House prices are still undervalued by up to 27 per cent despite the recent recovery in market values, according to the Economic and Social Research Institute (ESRI).
Based on a study of the Irish housing market over three decades, the institute said prices – which rose by nearly 16 per cent in Dublin and 6 per cent nationally last year – had still not fully recovered from the preceding period of economic upheaval.
The study was contained in the ESRI’s latest economic commentary, which this morning delivered another upbeat assessment of Ireland’s recovery, predicting growth of 3.4 per cent this year and 3.8 per cent in 2015, with unemployment falling to below 10 per cent next year.
In its study of the housing market, the think tank calculated what it called the fundamental level of house prices using key economic variables, such as income levels, interest rates, unemployment and the quantity of housing stock.

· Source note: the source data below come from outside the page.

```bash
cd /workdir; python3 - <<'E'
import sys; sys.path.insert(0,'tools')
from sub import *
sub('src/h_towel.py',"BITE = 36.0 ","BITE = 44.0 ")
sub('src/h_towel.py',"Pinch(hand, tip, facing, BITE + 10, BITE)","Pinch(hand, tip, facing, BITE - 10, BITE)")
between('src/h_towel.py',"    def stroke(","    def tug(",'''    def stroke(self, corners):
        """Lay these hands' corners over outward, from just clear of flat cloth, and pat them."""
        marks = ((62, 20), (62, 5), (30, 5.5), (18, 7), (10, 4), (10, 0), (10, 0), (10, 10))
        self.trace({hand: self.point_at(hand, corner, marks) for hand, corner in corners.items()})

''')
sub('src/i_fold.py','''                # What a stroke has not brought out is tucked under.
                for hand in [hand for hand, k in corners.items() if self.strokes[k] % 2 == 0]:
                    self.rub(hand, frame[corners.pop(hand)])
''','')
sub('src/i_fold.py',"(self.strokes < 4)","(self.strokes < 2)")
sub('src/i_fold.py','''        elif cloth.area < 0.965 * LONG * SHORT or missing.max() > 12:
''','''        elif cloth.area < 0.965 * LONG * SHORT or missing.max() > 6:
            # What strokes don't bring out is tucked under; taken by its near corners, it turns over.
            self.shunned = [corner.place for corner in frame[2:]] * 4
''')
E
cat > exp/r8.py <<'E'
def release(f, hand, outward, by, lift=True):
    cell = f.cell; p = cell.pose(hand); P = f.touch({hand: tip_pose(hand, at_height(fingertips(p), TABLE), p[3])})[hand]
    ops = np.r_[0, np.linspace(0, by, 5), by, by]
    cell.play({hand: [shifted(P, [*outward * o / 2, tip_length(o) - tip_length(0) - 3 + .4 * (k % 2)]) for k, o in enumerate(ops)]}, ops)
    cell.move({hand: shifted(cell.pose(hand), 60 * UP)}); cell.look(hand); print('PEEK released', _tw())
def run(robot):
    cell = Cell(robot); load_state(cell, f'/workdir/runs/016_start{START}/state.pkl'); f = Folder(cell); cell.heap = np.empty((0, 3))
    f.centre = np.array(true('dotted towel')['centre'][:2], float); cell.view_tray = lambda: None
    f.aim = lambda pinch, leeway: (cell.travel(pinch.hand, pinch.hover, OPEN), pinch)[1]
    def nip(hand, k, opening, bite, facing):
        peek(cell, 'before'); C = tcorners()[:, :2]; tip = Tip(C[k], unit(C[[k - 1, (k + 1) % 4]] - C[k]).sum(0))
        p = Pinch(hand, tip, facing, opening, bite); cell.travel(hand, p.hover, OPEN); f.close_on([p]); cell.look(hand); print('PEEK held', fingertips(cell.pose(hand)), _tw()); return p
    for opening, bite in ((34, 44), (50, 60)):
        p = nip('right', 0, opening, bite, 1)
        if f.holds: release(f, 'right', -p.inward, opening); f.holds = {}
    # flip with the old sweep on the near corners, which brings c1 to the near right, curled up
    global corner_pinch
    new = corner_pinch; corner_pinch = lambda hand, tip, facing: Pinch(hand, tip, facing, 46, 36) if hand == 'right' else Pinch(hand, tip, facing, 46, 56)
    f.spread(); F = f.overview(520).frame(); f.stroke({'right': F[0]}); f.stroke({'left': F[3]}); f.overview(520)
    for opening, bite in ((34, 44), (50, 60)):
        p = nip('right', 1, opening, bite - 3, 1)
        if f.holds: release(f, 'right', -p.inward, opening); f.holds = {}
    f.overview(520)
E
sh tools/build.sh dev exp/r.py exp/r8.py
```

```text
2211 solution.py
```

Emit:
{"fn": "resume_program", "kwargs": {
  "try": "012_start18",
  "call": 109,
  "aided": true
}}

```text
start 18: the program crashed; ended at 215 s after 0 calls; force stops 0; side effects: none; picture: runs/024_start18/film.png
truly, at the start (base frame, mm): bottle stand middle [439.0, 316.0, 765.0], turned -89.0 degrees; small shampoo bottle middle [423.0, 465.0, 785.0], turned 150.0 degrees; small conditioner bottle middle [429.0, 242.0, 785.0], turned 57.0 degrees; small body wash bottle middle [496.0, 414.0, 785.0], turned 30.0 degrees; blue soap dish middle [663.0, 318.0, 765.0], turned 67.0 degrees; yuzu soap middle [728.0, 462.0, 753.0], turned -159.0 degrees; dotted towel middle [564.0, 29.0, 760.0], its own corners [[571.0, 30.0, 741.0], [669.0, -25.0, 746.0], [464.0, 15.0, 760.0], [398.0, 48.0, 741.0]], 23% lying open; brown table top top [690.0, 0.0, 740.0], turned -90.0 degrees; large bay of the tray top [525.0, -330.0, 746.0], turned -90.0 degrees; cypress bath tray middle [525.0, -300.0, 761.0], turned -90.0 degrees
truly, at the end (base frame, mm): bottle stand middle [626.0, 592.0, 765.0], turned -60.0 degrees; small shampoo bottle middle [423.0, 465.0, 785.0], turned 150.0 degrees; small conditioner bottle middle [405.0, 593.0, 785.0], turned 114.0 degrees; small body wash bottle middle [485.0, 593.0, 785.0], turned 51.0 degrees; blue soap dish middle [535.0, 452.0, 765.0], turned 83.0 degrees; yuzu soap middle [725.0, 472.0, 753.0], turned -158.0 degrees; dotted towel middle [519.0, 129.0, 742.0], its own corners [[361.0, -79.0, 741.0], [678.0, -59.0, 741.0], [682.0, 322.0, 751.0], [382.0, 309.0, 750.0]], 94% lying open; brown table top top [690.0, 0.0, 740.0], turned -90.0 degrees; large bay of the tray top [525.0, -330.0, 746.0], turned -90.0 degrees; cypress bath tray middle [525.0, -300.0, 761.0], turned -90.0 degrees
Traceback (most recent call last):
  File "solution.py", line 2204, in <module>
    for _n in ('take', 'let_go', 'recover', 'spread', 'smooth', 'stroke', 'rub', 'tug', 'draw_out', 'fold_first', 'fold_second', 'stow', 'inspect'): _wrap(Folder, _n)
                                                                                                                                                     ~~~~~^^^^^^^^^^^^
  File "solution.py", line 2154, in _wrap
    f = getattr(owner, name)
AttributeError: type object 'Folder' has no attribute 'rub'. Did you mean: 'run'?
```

It then compared this with actual price data from the Central Statistics Office to see if current prices were undervalued or overvalued.
Fundamental values
Using four separate models for the period from 1981 to the end of 2013, it found actual prices were currently between 12 and 27 per cent below their fundamental values.
The analysis only covers the period up to the end of last year and does not take into account the further price increases this year. It also makes the point that prices in Dublin, which has seen the biggest recent increases, are not as undervalued as those in other parts of the State.
The ESRI’s analysis showed that, at the peak of the housing boom in 2006, prices were overvalued by between 25 and 35 per cent. In late 2005, the OECD warned that the property market was dangerously overheating, with prices overvalued by at least 20 per cent. At the time, the warning was roundly criticised as inaccurate and went unheeded.
The ESRI predicts real Irish house prices will grow by a further 8 per cent this year and by 9 per cent in 2015, before moderating to growth rates of 4.9 per cent and 3.9 per cent in 2016 and 2017.
Population growth alone will require about 25,000 houses to be built annually, it said, whereas only 15,000 are projected to be built next year.
Tom Parlon, Construction Industry Federation chairman, said last night only 2,000 new homes will be built in the Dublin area this year.
The report’s author, Kieran McQuinn, dismissed any suggestion that the recent level of price growth constituted another bubble. He said the stock of mortgage credit is still falling while the level of transactions was still registering negative growth. But he did warn that a prolonged period of sustained price growth could turn it into a bubble.